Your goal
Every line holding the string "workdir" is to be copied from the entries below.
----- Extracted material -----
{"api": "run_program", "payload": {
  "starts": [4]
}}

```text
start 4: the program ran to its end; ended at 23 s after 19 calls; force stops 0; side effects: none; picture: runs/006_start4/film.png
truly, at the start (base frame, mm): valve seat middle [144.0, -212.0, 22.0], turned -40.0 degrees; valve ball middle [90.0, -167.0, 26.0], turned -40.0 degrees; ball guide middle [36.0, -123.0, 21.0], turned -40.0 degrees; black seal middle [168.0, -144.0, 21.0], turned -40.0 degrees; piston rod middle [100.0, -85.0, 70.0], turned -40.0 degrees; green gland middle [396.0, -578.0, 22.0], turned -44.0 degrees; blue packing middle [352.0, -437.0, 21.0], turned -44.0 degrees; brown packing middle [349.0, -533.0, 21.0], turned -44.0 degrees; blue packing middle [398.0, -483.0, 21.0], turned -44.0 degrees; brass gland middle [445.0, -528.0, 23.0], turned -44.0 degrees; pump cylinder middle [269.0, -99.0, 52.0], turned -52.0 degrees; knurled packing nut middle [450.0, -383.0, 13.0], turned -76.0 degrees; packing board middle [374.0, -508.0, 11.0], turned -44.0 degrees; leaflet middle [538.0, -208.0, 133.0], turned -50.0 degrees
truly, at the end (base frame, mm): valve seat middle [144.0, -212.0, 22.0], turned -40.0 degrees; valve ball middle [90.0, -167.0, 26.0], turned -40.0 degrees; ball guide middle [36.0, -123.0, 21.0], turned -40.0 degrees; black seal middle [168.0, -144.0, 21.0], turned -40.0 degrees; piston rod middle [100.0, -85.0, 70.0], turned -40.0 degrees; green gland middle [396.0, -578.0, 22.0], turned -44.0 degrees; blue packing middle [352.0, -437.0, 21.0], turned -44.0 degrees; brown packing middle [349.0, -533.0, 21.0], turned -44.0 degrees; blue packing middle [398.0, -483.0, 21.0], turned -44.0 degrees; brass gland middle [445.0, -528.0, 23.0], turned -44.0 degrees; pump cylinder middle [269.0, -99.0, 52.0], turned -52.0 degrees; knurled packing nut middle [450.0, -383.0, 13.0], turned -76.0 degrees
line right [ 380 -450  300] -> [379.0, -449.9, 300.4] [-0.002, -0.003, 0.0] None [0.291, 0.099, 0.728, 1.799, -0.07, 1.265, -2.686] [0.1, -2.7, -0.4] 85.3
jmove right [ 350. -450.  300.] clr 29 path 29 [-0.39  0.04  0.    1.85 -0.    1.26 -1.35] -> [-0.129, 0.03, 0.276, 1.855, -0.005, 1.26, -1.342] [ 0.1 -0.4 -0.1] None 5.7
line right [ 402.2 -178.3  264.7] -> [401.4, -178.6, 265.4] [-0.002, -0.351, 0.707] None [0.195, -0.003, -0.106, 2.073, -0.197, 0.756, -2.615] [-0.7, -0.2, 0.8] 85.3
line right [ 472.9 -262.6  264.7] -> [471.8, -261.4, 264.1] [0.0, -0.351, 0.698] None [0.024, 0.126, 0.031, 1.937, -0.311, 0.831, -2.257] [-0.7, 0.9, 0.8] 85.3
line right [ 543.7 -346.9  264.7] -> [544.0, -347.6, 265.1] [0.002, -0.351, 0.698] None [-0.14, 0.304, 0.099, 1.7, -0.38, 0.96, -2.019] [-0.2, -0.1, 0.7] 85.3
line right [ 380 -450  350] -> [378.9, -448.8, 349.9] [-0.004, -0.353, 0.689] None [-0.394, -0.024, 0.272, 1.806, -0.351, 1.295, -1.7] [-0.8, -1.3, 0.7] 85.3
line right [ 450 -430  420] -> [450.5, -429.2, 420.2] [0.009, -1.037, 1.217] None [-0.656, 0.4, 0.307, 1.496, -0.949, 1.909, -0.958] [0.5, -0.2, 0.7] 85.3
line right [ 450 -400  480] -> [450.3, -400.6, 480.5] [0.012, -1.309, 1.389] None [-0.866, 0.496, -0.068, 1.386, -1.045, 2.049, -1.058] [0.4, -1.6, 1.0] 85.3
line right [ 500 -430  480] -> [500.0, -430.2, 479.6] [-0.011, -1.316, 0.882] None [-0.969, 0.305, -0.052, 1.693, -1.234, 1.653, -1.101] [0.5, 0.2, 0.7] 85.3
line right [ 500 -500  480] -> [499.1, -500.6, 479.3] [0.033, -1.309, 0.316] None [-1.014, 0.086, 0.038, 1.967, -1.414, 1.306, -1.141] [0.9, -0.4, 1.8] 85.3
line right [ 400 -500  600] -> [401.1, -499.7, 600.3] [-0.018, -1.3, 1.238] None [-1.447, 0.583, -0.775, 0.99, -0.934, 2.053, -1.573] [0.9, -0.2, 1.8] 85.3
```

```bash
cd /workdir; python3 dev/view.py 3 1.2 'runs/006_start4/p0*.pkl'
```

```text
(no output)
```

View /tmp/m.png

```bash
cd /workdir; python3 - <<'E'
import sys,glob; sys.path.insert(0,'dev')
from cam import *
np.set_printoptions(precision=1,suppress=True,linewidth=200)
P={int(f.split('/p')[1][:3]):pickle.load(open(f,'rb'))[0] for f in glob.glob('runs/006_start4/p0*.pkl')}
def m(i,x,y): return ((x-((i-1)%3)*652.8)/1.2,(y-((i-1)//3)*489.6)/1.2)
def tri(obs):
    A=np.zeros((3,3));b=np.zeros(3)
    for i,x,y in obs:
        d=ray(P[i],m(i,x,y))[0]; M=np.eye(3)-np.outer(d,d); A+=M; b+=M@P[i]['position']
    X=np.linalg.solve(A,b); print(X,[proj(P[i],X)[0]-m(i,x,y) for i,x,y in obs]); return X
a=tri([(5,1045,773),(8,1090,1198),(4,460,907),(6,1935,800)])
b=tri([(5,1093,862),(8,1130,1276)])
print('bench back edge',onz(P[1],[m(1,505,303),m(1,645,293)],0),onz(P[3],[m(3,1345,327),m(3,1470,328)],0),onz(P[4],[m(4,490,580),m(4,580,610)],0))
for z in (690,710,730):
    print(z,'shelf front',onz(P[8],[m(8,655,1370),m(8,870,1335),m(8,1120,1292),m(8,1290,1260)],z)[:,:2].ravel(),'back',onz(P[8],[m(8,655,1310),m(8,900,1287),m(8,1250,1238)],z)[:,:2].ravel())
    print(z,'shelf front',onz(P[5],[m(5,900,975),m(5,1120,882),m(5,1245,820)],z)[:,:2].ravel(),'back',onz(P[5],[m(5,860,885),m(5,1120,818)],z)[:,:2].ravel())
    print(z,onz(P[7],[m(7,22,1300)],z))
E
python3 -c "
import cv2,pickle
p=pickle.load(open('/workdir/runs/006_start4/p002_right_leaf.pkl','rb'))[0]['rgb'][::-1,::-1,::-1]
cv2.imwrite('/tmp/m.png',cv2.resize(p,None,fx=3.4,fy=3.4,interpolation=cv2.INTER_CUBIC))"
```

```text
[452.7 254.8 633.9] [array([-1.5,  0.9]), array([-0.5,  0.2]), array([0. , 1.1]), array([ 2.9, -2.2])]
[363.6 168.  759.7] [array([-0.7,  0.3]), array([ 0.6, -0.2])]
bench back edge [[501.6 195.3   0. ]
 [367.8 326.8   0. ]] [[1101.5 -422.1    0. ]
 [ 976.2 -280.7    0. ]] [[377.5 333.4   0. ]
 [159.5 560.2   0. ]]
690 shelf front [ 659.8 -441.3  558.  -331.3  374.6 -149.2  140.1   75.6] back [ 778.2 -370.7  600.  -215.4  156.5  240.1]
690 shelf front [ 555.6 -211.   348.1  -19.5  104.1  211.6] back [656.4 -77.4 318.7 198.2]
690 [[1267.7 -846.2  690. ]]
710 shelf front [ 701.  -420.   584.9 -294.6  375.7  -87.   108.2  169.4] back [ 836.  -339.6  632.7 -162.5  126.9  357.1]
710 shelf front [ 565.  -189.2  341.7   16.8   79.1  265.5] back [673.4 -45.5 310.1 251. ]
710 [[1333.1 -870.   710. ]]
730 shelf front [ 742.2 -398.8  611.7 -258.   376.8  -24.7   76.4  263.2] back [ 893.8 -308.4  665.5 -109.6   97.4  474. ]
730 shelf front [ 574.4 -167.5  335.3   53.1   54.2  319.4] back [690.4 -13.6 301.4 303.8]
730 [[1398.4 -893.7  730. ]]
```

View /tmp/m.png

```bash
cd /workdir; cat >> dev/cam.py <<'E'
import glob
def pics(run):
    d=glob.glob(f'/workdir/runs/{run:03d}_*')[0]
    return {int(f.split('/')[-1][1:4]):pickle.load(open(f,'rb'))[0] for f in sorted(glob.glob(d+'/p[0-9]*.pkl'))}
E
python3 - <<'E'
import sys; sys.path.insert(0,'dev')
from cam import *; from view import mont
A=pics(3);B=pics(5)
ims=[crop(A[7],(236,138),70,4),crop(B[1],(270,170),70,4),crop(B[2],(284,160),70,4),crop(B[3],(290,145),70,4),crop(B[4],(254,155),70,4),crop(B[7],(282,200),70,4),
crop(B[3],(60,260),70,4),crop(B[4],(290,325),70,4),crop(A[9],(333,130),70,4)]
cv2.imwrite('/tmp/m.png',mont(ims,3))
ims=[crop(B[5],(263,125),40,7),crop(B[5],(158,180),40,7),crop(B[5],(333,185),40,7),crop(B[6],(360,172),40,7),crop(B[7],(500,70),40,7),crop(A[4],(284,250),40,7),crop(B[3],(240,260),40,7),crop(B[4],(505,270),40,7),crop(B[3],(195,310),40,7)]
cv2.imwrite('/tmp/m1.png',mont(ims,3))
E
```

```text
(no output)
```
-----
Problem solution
cd /workdir; python3 dev/view.py 3 1.2 'runs/006_start4/p0*.pkl'
cd /workdir; python3 - <<'E'
p=pickle.load(open('/workdir/runs/006_start4/p002_right_leaf.pkl','rb'))[0]['rgb'][::-1,::-1,::-1]
cd /workdir; cat >> dev/cam.py <<'E'
    d=glob.glob(f'/workdir/runs/{run:03d}_*')[0]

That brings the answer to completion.